Die Prokuratorin sah ihn in seiner neuen Uniform und auf seinem schönen Pferd vorüberreiten. Sie liebte ihn zu sehr, um ihn abziehen zu lassen. Sie machte ihm ein Zeichen, abzusteigen und zu ihr zu kommen. Porthos war prächtig: Seine Sporen klirrten, sein Panzer glänzte, sein Schwert schlug stolz an seine Beine. Dieses Mal fühlten die Schreiber keine Lust zum Lachen, so sehr hatte Porthos das Ansehen eines Ohrenabschneiders.
Der Musketier wurde bei Monsieur Coquenard eingeführt, dessen kleine grauen Augen vor Zorn blitzten, als er seinen angeblichen Vetter ganz flammend erblickte. Eines jedoch tröstete ihn einigermaßen: Man sagte allgemein, es würde ein sehr heftiger Feldzug werden. Er hoffte ganz still im Grunde seines Herzens, Porthos werde dabei das Leben verlieren.
Porthos machte Monsieur Coquenard sein Kompliment und verabschiedete sich von ihm. Meister Coquenard wünschte ihm alles mögliche Glück. Madame Coquenard konnte ihre Tränen nicht zurückhalten, aber ihr Schmerz gab zu keinem bösen Gedanken Anlass. Man wusste, dass sie sehr an ihrem Verwandten hing, um dessen willen sie manchen furchtbaren Streit mit ihrem Gatten durchzufechten hatte.
So lange die Prokuratorin ihrem schönen Vetter mit den Blicken folgen konnte, neigte sie sich zum Fenster hinaus, das man hätte glauben können, sie wolle sich herausstürzen, und winkte mit dem Sacktuch. Porthos empfing alle diese Zeichen der Zärtlichkeit als ein Mann, der an dergleichen Kundgebungen gewöhnt ist. Als er jedoch um die Straßenecke ritt, nahm er seinen Hut vom Kopf und schwenkte ihn zum Lebewohl.
Aramis schrieb einen langen Brief. An wen? Niemand wusste es. Ketty, welche an demselben Abend nach Tours abreisen sollte, wartete auf diesen geheimen Brief im Nebenzimmer.
Athos trank in kleinen Zügen die letzte Flasche seines spanischen Weines.
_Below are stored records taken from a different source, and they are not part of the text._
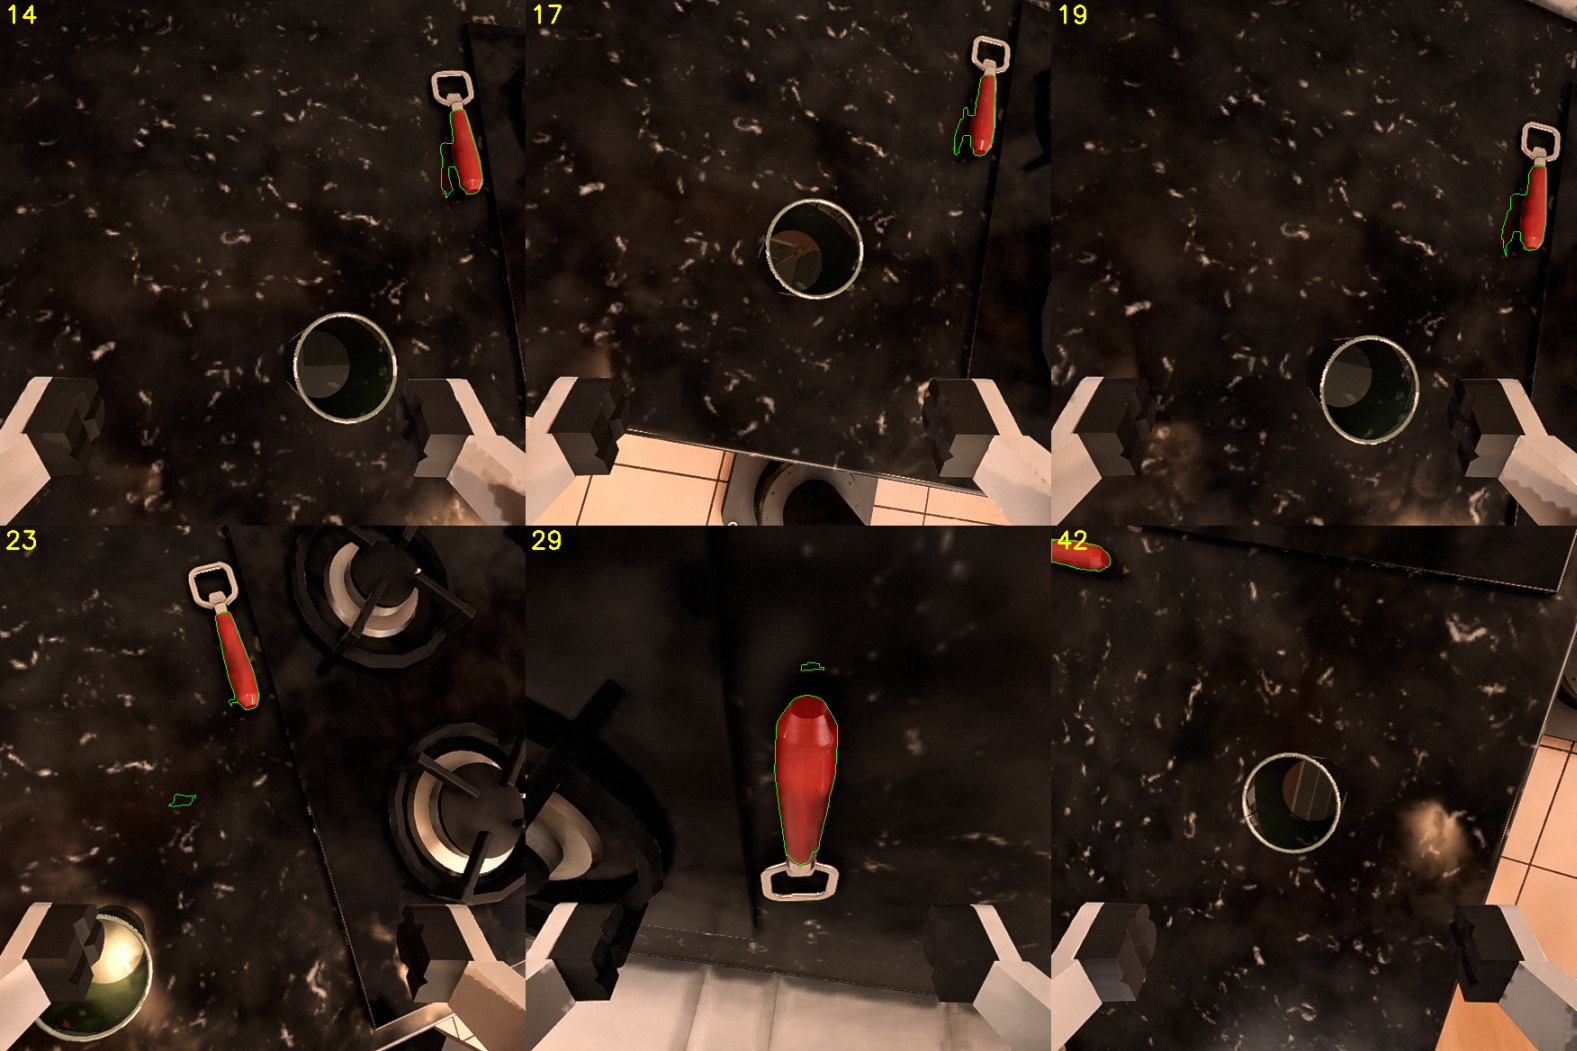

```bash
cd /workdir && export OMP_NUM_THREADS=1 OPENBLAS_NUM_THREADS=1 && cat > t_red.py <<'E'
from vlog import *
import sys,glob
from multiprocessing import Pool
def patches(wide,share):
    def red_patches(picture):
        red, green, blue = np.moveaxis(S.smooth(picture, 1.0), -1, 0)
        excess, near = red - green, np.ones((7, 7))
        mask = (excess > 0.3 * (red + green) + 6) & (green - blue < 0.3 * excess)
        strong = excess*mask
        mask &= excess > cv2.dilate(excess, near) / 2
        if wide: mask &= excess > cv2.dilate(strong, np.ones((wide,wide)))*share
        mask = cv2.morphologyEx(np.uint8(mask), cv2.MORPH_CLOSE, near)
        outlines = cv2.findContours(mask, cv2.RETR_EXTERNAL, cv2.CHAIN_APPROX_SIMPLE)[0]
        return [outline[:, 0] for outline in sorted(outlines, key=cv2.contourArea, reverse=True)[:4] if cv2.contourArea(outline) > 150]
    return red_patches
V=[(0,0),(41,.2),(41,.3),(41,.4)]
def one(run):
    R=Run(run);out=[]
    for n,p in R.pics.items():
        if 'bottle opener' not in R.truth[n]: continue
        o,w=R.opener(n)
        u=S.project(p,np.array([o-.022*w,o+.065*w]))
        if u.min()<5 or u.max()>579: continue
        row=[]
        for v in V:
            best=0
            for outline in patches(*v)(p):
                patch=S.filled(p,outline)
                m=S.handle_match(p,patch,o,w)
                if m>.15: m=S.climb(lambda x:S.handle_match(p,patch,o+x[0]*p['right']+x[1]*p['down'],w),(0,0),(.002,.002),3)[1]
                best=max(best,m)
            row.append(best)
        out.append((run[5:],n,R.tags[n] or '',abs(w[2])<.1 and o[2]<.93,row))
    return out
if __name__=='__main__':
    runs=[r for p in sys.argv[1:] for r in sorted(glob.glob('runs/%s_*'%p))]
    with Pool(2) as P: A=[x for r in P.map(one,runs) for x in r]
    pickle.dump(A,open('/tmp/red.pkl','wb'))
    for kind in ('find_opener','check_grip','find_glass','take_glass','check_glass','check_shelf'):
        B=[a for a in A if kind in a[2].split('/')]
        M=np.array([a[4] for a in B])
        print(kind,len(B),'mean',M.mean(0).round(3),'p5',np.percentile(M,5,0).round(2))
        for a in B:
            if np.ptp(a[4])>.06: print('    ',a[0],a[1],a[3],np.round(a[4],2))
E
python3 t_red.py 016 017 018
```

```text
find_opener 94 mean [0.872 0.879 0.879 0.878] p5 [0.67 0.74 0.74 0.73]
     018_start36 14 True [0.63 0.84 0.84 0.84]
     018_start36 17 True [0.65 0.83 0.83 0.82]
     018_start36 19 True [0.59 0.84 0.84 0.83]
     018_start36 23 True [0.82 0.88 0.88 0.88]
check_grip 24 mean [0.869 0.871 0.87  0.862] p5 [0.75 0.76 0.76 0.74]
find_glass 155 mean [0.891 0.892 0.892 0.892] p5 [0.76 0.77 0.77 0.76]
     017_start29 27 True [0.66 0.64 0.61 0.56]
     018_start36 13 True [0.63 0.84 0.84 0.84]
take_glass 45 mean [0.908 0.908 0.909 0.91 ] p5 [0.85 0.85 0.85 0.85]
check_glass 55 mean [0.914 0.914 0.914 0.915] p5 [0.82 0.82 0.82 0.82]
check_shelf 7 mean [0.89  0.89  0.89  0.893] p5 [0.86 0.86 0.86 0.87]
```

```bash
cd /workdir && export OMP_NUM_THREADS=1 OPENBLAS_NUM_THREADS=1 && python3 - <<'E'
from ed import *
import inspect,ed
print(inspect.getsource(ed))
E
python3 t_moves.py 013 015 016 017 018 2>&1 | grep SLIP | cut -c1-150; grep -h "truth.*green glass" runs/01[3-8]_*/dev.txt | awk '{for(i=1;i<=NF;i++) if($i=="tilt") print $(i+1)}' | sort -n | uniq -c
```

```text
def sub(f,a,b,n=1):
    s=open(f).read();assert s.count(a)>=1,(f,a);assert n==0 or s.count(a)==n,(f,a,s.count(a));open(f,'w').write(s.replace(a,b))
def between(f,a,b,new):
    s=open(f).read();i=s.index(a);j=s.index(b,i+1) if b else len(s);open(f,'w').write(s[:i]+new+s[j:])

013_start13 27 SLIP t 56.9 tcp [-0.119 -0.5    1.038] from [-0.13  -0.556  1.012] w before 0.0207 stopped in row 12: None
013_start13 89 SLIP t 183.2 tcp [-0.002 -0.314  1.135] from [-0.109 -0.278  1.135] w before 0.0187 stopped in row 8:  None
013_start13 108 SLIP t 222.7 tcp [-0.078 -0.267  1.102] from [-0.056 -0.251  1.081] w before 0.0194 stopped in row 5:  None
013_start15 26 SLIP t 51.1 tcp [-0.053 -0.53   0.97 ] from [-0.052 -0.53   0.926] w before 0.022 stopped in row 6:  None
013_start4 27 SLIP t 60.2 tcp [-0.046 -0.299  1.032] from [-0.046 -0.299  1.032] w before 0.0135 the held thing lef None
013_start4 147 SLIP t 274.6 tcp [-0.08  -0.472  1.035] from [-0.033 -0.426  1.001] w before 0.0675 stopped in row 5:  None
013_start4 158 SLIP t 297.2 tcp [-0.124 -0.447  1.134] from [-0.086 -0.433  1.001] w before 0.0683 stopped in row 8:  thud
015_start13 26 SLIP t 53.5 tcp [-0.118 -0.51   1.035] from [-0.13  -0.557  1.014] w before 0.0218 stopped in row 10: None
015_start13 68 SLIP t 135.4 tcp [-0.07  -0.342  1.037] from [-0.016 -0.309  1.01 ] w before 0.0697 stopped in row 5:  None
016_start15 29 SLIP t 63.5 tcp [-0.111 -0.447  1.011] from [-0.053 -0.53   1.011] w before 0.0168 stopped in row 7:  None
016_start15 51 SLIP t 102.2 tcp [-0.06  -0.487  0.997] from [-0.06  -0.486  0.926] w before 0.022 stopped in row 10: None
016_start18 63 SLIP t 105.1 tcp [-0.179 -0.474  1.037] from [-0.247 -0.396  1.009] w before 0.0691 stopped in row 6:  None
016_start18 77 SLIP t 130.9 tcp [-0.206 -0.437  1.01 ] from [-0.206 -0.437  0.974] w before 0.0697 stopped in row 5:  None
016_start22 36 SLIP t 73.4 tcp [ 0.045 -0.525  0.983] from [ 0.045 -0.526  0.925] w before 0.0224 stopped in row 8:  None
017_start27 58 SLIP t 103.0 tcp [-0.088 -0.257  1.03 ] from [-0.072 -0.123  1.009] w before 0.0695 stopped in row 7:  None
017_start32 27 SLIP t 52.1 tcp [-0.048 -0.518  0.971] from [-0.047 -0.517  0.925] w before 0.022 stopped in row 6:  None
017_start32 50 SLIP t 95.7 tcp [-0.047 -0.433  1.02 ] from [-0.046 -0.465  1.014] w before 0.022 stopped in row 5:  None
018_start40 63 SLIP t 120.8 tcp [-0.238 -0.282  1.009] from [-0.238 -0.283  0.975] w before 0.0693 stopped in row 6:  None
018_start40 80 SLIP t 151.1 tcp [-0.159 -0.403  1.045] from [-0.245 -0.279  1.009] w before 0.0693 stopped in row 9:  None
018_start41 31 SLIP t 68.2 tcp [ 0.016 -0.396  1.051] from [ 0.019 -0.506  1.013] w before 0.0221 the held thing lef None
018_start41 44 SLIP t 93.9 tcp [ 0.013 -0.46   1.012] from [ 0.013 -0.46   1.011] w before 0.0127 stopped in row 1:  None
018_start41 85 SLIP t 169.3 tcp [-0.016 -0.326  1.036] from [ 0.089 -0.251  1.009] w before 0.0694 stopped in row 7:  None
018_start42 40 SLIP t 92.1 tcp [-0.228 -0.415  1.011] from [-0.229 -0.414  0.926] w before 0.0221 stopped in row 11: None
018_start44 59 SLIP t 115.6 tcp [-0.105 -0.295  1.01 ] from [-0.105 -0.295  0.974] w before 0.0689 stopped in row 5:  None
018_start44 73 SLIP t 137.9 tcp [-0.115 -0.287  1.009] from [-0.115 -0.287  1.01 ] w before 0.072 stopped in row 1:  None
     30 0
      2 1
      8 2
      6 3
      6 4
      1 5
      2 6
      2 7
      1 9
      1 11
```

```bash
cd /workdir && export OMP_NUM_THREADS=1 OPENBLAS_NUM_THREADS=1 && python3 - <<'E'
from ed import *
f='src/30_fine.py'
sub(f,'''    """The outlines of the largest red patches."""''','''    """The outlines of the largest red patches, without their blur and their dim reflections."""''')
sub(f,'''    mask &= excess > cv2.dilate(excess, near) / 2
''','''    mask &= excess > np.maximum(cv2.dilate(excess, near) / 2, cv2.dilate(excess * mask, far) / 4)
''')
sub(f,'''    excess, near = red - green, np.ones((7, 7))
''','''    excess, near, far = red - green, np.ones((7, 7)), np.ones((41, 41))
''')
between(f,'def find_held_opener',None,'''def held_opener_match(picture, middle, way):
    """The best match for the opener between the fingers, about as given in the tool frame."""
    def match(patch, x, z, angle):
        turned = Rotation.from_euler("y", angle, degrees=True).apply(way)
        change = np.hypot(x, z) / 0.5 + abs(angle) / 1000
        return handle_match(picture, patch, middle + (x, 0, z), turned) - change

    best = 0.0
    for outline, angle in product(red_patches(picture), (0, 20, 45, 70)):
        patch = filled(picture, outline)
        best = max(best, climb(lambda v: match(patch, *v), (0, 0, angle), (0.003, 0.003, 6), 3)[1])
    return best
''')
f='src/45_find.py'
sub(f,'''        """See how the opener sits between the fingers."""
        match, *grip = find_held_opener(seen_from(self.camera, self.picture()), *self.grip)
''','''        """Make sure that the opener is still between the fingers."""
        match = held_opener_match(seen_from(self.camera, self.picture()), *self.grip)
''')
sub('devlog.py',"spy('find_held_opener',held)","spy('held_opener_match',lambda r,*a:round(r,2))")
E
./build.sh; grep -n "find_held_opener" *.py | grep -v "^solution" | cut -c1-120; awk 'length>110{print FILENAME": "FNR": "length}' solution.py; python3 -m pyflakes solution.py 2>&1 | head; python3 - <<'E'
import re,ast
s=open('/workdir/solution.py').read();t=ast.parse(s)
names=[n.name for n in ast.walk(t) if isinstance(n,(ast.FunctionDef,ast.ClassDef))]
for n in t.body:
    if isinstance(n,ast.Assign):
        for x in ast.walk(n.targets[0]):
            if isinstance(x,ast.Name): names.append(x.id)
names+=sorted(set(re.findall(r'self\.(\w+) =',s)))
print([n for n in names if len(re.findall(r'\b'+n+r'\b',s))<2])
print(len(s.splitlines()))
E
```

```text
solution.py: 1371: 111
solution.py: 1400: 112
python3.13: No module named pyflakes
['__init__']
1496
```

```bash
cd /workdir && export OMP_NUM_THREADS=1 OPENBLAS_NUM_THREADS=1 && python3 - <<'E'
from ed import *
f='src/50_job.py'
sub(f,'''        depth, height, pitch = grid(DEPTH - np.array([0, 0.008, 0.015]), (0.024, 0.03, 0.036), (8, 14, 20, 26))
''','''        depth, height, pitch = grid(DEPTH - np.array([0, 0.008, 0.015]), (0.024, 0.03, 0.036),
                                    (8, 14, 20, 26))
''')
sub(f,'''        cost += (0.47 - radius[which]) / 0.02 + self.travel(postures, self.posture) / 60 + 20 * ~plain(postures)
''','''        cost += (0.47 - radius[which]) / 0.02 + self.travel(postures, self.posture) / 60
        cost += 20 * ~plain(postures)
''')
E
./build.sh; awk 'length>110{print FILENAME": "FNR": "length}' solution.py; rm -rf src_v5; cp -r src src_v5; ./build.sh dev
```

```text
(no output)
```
Während dieser Zeit defilierte d’Artagnan mit seiner Kompanie. Als er zu dem Faubourg Saint-Germain kam, drehte er sich um und schaute die Bastille heiter an, der er bis dahin glücklich entgangen war. Da er nur die Bastille anschaute, sah er Mylady nicht, die ihn, auf einem Isabell reitend, mit dem Finger zwei Menschen von ziemlich schlimmem Aussehen bezeichnete, welche sich sogleich den Reihen näherten, um ihn zu betrachten. Auf eine Frage, die sie mit dem Blicke machten, antwortete Mylady, er sei es. Sobald sie sich überzeugt hatte, dass kein Versehen bei Ausführung ihres Auftrags stattfinden konnte, spornte sie ihr Pferd und verschwand.
Die zwei Männer folgten sodann der Kompanie und bestiegen beim Ausgang aus dem Faubourg Saint-Antoine Pferde, welche ein Bedienter ohne Livree für sie bereithielt.